Defendant does not contend that the gun was seized in an unconstitutional manner. His argument is that the relevancy of the shotgun was established only by the defendant's assertedly inadmissible inculpatory statement discussed in Bills of Exception Nos. 1 and 5, that upon the officer's finding the shotgun in a garbage can at the third floor landing, defendant had volunteered that some one else had dropped the gun and he had picked it up and run with it. Therefore, defendant contends that the gun was the "fruit of a poisonous tree." Since we find the statement admissible, the defendant's argument fails, and we need not pass upon whether the gun should have been excluded were defendant's statement held to be inadmissible.

These bills have no merit.

Bills of Exceptions Nos. 3, 4 and 8.

These bills relate to the identification of the defendant.

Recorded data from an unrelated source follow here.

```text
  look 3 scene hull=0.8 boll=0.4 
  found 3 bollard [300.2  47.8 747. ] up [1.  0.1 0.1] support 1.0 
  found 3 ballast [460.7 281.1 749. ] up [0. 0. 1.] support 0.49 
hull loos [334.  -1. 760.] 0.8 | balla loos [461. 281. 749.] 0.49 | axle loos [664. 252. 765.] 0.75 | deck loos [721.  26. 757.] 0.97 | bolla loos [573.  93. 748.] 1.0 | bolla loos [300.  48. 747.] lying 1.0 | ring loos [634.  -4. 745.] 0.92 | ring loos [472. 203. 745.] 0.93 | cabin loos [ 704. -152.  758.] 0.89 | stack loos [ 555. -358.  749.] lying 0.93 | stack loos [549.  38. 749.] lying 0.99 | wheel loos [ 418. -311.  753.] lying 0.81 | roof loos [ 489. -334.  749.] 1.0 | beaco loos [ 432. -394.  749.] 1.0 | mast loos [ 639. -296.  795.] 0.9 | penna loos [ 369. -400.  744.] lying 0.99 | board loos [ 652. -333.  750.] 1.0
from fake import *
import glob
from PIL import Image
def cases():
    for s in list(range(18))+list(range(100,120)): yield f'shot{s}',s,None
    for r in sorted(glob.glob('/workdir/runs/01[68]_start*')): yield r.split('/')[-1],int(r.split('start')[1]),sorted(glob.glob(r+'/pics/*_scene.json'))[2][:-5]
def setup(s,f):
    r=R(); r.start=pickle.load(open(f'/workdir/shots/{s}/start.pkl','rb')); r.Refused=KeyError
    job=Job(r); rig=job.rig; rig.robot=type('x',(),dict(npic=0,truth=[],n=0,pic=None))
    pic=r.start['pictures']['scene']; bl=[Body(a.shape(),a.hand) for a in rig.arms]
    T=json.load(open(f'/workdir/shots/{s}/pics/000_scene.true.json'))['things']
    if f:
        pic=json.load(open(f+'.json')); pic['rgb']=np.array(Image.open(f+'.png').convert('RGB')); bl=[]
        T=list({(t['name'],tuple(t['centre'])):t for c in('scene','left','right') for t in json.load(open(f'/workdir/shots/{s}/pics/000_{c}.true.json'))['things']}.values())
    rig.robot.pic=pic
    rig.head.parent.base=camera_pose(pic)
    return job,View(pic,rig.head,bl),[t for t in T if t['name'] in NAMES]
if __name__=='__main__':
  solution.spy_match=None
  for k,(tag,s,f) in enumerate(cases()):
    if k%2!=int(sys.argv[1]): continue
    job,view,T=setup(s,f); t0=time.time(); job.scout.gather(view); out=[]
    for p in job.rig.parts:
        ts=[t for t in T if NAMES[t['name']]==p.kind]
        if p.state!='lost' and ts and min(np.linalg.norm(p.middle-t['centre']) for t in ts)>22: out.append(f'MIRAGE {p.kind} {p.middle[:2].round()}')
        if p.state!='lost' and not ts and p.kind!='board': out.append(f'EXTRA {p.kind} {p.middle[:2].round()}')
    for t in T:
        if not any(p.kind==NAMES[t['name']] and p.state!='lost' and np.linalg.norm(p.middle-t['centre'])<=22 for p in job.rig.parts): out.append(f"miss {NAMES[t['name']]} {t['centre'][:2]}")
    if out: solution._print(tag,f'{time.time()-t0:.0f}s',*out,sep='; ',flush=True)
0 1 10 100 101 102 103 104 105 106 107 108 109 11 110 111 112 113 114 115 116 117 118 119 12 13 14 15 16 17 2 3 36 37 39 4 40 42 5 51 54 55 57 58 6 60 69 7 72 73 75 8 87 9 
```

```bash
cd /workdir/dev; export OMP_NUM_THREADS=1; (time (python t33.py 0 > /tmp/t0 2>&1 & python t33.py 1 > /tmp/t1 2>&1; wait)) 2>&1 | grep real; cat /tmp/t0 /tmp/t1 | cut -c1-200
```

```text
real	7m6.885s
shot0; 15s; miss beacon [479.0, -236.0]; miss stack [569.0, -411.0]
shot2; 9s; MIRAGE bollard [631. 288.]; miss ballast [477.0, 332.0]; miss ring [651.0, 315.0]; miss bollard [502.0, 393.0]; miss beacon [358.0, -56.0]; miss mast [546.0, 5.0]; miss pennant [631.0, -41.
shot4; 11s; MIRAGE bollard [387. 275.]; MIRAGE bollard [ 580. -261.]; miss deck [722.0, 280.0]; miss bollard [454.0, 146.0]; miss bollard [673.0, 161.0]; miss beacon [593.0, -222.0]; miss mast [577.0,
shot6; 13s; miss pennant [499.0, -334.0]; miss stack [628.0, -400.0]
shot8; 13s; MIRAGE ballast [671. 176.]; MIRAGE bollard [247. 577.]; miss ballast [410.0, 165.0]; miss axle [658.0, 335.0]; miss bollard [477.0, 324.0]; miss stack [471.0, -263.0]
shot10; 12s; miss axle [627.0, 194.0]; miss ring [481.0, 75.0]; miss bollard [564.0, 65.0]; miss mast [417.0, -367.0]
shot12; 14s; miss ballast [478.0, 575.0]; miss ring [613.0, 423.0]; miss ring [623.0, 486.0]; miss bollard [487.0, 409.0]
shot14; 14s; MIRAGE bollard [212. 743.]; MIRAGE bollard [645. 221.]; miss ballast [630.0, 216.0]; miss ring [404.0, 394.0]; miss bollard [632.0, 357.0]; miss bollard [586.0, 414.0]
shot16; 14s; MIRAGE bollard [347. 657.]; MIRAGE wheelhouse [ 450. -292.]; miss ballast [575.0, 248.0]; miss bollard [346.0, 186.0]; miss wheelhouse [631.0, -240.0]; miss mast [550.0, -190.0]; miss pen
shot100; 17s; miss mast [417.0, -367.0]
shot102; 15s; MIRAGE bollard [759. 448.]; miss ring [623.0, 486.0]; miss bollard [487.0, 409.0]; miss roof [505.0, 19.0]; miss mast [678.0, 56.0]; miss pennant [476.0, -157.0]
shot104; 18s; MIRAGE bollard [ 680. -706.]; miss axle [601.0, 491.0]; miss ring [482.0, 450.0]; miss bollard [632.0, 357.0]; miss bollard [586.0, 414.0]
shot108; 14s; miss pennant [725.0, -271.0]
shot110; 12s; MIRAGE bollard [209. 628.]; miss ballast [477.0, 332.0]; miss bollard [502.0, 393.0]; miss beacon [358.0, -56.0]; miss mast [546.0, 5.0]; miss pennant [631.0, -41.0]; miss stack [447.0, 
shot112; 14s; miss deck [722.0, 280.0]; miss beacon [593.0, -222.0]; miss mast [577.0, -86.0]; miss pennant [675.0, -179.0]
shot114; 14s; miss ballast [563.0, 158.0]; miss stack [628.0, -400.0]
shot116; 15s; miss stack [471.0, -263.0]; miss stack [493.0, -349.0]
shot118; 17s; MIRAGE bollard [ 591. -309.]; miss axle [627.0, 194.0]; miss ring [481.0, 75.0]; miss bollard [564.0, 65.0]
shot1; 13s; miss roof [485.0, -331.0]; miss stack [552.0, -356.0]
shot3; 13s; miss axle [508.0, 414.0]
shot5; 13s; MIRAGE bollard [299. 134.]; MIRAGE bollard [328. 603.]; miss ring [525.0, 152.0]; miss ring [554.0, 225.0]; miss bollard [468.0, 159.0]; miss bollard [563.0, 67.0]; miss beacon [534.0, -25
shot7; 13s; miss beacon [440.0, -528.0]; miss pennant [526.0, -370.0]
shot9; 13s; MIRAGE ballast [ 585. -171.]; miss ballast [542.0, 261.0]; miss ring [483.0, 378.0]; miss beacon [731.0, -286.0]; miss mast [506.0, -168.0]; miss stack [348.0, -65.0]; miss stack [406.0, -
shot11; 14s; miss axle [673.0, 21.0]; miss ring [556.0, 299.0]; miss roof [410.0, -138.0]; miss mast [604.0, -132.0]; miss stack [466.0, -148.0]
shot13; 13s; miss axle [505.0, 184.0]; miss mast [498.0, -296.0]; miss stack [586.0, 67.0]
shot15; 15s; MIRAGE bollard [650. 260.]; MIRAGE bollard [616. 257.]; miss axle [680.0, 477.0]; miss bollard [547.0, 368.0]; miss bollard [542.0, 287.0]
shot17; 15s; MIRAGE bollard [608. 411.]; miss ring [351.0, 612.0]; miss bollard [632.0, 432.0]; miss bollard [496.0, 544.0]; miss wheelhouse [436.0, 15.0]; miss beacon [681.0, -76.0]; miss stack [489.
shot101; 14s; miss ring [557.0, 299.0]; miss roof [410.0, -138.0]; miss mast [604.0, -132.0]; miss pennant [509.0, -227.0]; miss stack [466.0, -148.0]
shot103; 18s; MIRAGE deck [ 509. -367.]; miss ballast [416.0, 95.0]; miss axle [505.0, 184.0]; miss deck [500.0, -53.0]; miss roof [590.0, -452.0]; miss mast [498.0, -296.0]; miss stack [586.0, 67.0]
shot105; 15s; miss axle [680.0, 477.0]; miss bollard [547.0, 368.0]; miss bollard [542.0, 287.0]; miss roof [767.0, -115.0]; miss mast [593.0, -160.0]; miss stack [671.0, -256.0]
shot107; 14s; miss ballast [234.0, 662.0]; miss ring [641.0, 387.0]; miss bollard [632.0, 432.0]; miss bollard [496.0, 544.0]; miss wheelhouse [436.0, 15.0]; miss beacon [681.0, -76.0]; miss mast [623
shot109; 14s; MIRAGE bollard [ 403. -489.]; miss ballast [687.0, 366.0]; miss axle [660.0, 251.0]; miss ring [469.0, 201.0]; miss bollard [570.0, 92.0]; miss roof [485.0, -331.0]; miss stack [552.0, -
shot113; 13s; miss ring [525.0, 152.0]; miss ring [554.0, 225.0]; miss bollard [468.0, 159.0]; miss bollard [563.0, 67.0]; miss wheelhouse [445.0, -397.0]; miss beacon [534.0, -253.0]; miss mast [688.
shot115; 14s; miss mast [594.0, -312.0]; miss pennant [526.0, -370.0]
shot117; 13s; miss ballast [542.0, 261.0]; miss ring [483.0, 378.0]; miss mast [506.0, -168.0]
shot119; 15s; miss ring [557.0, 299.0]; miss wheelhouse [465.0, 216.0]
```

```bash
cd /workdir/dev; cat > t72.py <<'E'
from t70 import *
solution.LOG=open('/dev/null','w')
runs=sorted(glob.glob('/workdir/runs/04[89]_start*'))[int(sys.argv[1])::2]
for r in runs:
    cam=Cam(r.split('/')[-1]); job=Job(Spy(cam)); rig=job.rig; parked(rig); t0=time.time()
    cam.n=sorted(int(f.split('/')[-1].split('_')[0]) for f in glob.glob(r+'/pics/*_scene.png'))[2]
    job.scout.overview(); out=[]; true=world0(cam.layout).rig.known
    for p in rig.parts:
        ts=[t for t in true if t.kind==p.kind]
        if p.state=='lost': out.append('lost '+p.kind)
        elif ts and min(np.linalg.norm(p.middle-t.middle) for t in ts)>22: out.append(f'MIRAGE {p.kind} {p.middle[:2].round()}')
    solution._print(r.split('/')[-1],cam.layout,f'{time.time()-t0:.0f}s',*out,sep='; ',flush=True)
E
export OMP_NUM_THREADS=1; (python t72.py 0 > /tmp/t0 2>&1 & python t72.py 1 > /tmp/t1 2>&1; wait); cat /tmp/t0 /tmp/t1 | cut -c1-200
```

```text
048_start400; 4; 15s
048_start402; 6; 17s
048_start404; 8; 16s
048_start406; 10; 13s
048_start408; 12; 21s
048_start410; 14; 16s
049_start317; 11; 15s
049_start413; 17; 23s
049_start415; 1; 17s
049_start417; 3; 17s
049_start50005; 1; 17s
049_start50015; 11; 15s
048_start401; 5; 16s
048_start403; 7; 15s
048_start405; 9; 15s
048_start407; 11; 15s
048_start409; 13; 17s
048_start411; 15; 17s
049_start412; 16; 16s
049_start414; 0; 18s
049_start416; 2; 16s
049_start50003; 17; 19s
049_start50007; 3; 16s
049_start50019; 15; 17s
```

Bill No. 3 was reserved during the hearing on the motion to suppress when the trial court denied defense counsel's request that his client be allowed to wear a hood, ostensibly to prevent a compounding of suggestiveness. Bill No. 4 was reserved to the court's denial of defendant's motion to suppress the identification. Bill No. 8 was reserved during trial to the introduction into evidence of the photographs shown to the victims for identification purposes.

The thrust of defendant's bills is that the identification procedures were impermissibly suggestive under Simmons v. United States, 390 U.S. 377, 88 S.Ct. 967, 19 L. Ed.2d 1247 (1960). Defendant does not argue that any one of the procedures was suggestive, but that the fact that the victims viewed the defendant four times prior to trial was in and of itself suggestive. As framed in the defense brief:

". . . the entire identification procedure was so impermissibly suggestive that the subsequent in-court identifications of the defendant were not independent, but were rather based on the memory of the defendant's photograph and that the suggestion implanted by it was reinforced at each subsequent stage of the identification procedure, hardening into certainty by the time of the trial."

We do not find that the identification procedures present reversible error. Four of the five witnesses did participate in two photographic lineups. But the second showing was a simple duplication, as the photographs used at that time were the identical ones used in the first showing. And there is no allegation that either of these photographic lineups was conducted in a suggestive manner. In fact, the record reveals the opposite. On both occasions, the witnesses viewed the photographs independently and obeyed the officer's request not to speak to one another.

This simple duplication has not been shown to have created any prejudice and *413 for our purposes the two photographic lineups might be viewed as a single one.

We also find no error in the fact that a lineup was conducted after the photographic showings.